S05E07 - Initial Coin Offering

No: 45  |  Season: 5   Episode: 7  |  Air Date: 6-May-2018  |  Ratings:


Richard gets unsettling news as the Pied Piper guys prepare to close their Series B funding. Meanwhile, Gilfoyle suggests a risky proposition; Dinesh goes to great lengths to compete with a coworker; Jared keeps an eye on Richard's new assistant; and Gavin tries to charm small-town America.

Director and Writers

Director: Mike Judge
Written by: Clay Tarver


Monica: All right. I have a dinner meeting and I kind of feel like a fifth wheel, so I'm gonna pick up the check, leave you to celebrate. Congrats again, guys.
(Monica leaves)
Gilfoyle: Well, the only person we don't spend 20 hours a day with just left. So. What's new with you guys?
Jared: Well, I'm thinking of buying some new bookkeeping software.
Gilfoyle: All right. I think the only actual way to celebrate is to spend one waking minute apart, so. I'm gonna go.
Dinesh: Are you going home? Let's-- let's share an Uber.
Jared: Oh, well, if you're going that direction, I'm-- I'm driving, so I could drop you.
Dinesh: Hey, Gilfoyle. Wanna play Fortnite?
Richard: Oh, hold on, I didn't know we were playing Fortnite. Yeah, I'll come along.
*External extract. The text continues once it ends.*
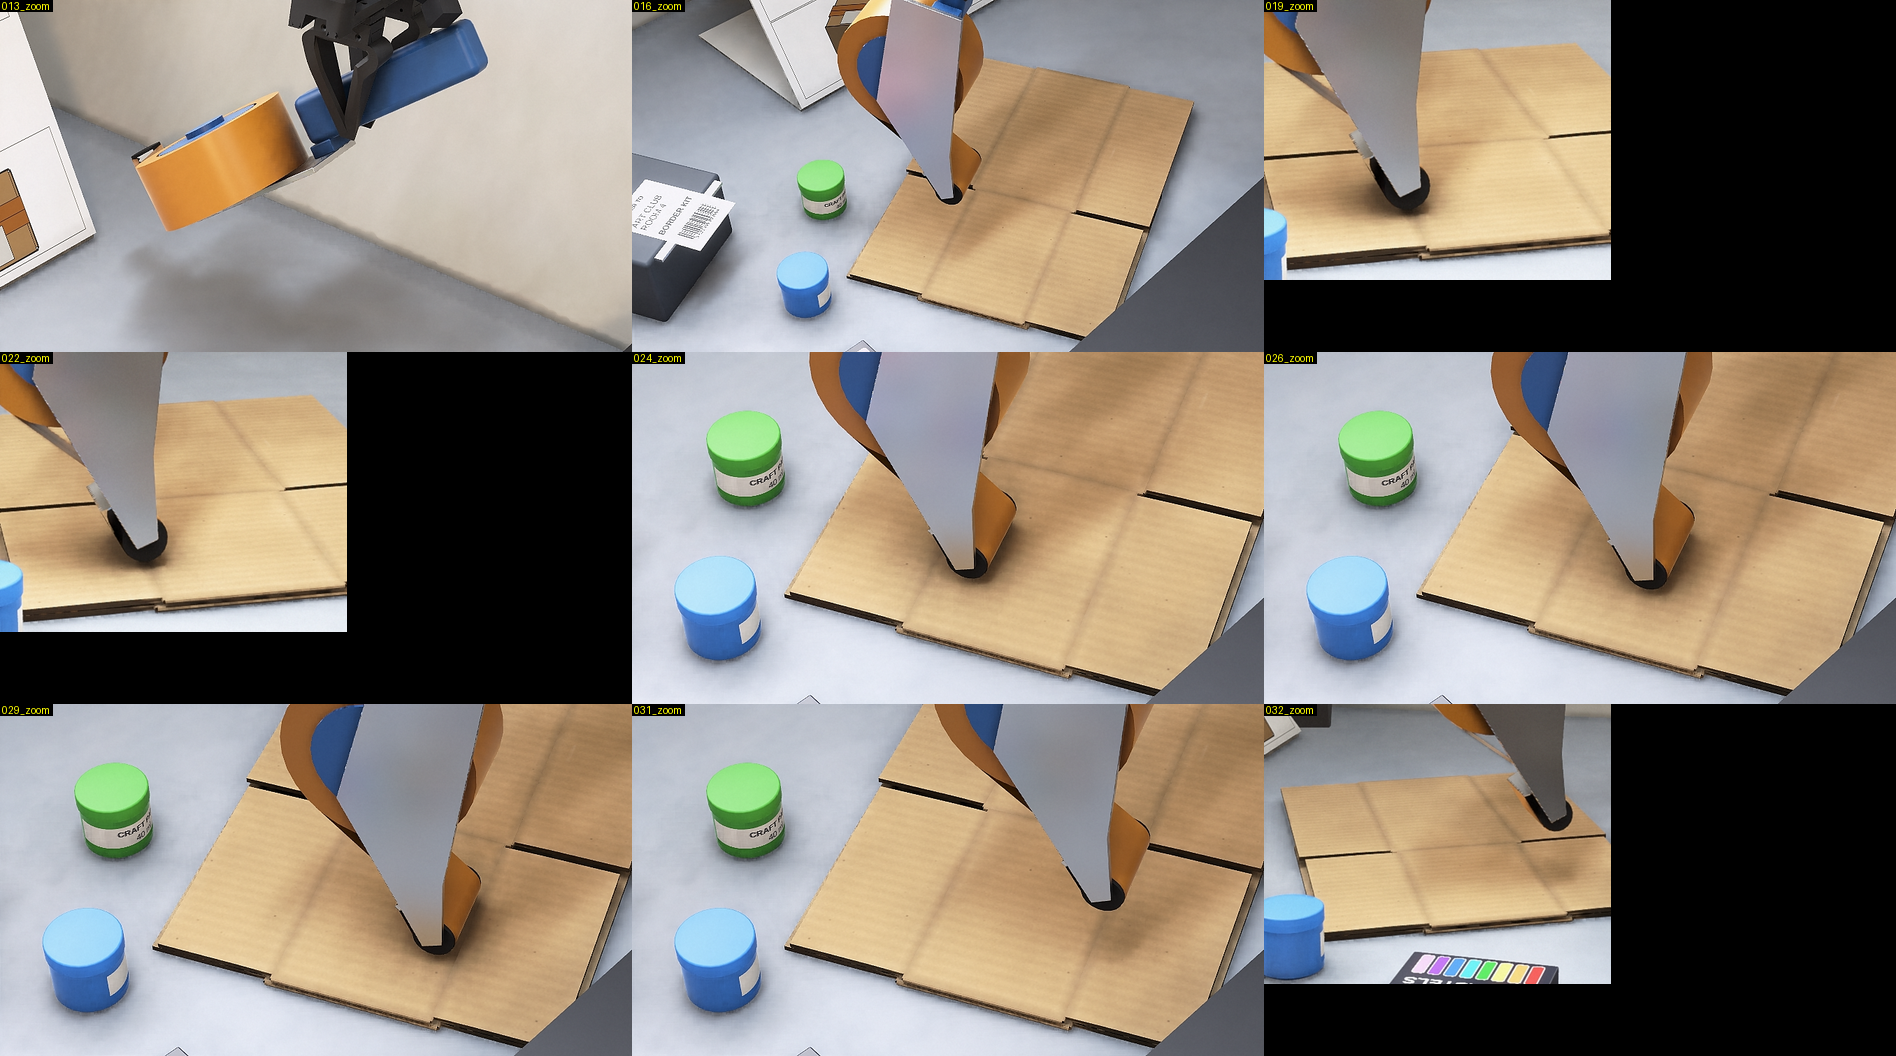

Jared: Well, "In doing what we ought, we deserve no praise because it is our duty." St. Augustine.

Dinesh: Fuck Danny. I mean, I love my Tesla. It has Insane Mode, which means it goes zero to 60 in 3.2 seconds, which is literally insane. But the Tesla that Danny ordered has Ludicrous Mode, which means it goes zero to 60 in 2.8 seconds. So it's gonna take me an entire 0.4 seconds longer to get to 60. I mean, how would you feel if one of your neighbors got a tiki head bigger than yours?
Bighead: Oh, well, when we bought it, we made sure it was the biggest one they made, so.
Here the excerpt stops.